I'm taking the assistant teacher position that she's leaving, which entails a drop in pay over what I was making before the layoff (but not what I was making during the independent contractor period). Also, part of the desperate attempt to stay afloat after Even Start was defunded was that everybody got cut from 8 hours to six and a half, which means, altogether, when you add the cut in hours and the cut in hourly together, I'm taking about an eighteen percent pay cut. But I'll get my benefits back in a while (I have to go through the whole rehire thing with the ninety days till benefits thing, I think). There's some program with the state called "workshare" which allows unemployment benefits for people who work at places where everyone's hours are cut, which I am not eligible for because at the time that the program was set up for the employees at our center, I was not on the payroll, being an independent contractor at the time.

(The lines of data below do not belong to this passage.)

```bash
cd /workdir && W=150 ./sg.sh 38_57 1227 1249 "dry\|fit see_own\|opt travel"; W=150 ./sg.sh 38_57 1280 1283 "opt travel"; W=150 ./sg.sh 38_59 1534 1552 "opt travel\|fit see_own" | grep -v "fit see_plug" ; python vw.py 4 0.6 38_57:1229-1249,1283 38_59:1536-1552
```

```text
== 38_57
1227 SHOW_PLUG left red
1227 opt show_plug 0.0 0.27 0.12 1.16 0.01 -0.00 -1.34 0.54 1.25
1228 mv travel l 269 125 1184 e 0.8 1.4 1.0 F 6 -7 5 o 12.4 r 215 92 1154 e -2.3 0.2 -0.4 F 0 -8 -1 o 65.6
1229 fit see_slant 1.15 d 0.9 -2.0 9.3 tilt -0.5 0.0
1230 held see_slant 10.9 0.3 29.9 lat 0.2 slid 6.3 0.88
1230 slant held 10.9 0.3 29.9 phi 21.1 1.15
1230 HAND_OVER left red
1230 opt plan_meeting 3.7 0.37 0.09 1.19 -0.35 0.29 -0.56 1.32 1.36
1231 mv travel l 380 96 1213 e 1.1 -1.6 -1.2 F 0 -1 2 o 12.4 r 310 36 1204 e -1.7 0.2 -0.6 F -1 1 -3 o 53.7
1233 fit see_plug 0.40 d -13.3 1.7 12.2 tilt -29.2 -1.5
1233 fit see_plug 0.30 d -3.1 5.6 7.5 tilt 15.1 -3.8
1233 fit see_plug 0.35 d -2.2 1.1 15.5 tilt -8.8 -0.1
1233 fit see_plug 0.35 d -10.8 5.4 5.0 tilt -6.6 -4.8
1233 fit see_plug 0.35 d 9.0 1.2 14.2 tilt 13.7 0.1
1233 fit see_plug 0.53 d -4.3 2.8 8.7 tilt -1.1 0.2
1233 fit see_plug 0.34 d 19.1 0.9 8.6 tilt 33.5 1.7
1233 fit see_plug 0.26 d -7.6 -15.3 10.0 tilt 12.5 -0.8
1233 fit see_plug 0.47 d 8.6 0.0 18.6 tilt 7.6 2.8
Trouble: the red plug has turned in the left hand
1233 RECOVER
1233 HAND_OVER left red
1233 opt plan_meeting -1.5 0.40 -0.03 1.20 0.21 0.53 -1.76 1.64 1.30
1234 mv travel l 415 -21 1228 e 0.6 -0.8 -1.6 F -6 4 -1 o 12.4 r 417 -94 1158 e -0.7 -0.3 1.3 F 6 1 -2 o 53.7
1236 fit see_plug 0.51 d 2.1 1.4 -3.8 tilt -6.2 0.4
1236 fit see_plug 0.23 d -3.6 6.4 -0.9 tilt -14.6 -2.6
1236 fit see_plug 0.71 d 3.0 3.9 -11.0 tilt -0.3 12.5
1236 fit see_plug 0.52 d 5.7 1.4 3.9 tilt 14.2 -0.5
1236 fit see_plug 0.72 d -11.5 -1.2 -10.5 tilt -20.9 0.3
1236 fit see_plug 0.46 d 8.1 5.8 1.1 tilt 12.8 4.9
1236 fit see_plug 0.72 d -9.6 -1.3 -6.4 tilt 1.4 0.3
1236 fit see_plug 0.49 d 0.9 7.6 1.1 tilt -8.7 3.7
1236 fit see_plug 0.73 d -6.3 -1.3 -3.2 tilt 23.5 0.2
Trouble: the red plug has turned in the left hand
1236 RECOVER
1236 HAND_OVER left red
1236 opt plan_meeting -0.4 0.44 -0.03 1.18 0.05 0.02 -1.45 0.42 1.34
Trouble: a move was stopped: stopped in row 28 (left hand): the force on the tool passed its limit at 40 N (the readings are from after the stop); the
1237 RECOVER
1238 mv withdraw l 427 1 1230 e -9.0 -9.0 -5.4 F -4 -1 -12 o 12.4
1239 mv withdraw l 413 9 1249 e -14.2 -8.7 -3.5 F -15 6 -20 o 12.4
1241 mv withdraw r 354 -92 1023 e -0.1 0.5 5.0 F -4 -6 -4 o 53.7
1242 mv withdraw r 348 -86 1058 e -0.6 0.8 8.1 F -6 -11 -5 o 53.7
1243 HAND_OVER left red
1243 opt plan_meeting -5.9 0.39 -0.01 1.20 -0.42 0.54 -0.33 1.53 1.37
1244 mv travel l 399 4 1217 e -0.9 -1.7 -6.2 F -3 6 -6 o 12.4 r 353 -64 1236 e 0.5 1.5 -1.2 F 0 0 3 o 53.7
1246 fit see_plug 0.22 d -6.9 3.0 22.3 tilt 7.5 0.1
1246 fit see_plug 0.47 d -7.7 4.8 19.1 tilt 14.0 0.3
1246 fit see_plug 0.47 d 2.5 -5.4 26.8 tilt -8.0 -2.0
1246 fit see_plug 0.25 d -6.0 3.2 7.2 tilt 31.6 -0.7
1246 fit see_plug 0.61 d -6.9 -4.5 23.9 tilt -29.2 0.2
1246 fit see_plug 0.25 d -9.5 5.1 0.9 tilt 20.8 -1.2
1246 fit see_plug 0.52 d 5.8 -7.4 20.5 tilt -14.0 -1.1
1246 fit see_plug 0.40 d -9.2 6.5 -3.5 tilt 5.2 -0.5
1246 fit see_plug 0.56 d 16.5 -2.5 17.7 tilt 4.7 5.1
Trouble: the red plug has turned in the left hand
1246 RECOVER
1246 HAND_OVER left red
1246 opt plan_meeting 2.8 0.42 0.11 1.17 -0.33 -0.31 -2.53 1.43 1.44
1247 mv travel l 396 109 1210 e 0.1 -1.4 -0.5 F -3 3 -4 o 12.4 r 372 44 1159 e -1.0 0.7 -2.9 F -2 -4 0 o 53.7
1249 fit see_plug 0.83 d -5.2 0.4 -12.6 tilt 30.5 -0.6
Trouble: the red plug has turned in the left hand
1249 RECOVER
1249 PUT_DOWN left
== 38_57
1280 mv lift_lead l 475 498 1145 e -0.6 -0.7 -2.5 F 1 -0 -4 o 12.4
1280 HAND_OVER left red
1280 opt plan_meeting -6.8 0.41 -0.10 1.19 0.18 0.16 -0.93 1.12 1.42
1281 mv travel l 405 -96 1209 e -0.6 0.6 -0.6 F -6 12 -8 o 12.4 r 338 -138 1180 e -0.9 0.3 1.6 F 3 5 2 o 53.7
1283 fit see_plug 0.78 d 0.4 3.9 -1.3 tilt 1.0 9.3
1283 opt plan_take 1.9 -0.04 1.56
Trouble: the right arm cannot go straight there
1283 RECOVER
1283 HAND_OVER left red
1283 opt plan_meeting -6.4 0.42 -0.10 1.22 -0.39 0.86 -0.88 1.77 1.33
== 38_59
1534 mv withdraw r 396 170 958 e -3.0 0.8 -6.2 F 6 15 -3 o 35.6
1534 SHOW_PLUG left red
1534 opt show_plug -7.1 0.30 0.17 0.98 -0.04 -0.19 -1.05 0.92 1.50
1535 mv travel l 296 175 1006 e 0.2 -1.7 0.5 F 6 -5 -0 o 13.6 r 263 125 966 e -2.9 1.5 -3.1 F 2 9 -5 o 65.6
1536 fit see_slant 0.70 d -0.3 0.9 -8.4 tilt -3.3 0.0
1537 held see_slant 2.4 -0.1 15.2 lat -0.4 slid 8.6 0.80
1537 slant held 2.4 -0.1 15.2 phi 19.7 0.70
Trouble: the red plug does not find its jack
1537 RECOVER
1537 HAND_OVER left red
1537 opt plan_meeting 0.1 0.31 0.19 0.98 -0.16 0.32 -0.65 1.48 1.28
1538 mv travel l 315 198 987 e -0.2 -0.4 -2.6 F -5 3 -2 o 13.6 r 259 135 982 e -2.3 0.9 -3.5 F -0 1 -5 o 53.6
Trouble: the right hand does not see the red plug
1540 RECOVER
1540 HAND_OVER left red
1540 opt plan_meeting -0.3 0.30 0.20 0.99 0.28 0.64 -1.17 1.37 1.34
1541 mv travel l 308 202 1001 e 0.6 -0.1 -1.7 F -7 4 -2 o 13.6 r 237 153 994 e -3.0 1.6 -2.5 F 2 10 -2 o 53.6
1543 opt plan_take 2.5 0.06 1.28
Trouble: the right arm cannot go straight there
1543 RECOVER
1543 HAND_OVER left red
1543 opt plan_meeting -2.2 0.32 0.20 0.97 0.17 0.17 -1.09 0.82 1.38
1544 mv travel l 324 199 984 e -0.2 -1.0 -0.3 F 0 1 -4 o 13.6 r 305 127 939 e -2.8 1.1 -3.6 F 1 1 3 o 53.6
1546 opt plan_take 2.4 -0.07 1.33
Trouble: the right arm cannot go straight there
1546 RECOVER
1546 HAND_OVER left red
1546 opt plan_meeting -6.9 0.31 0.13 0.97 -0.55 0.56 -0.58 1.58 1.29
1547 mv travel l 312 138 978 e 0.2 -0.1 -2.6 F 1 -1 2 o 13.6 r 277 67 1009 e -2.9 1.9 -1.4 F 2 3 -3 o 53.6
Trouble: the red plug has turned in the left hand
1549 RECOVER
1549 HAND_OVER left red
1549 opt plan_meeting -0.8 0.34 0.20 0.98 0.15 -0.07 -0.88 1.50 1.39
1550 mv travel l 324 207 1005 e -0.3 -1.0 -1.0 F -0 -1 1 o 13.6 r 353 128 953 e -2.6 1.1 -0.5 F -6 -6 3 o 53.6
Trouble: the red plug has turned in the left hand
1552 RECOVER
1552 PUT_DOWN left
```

The overall cut in hours doesn't bother me as much for myself as for everybody -- because I personally do not like eight hour days and will cut my own hours whenever we're low in numbers and I don't have a big project to do. So I shouldn't complain about that part. And the cut in hours was done to avoid a complete loss of health coverage. Well, it wasn't billed as a complete loss. There was some fiddle-faddle about a health care account, into which the center would put a minuscule amount of money and the employees could put whatever they wanted on top of that, and that would be expected to cover all your health costs. Right. Fortunately, my boss's boss told the board that was unacceptable. Our insurance is going to erode a lot, but that's mostly from the insurance companies, which are raising the costs and cutting the coverages across the board. We're changing over to some HMO that makes my boss grimace to name it, but even though I haven't seen the details I know it could be a lot worse.

The smallest cut that any of our workers is taking is a ten percent cut in wages. If you ask me, this constitutes a raise in taxes -- since our wages are public money, paid for out of our own pockets, and it has been taken away from us to fund wars, torture, giveaways to wealthy criminals, and luxuries for their mouthpieces.

I read that the sticking point for the republicans in the house of representatives in voting for John Boehner's vindictive mess was that there was money in it for Pell grants. Pell grants are the thing that allows poor kids to go to college. It's just breathtakingly mean to object to them. But every single dog-damned detail of the whole mess, from the Tea Party ravvings to the Koch Brothers to Obama, is breathtakingly mean and evil Avedon Carol said something a while back -- I wish I remember her exact words, but she said that all this hardship and degradation isn't an accidental byproduct: it's what they want us to have.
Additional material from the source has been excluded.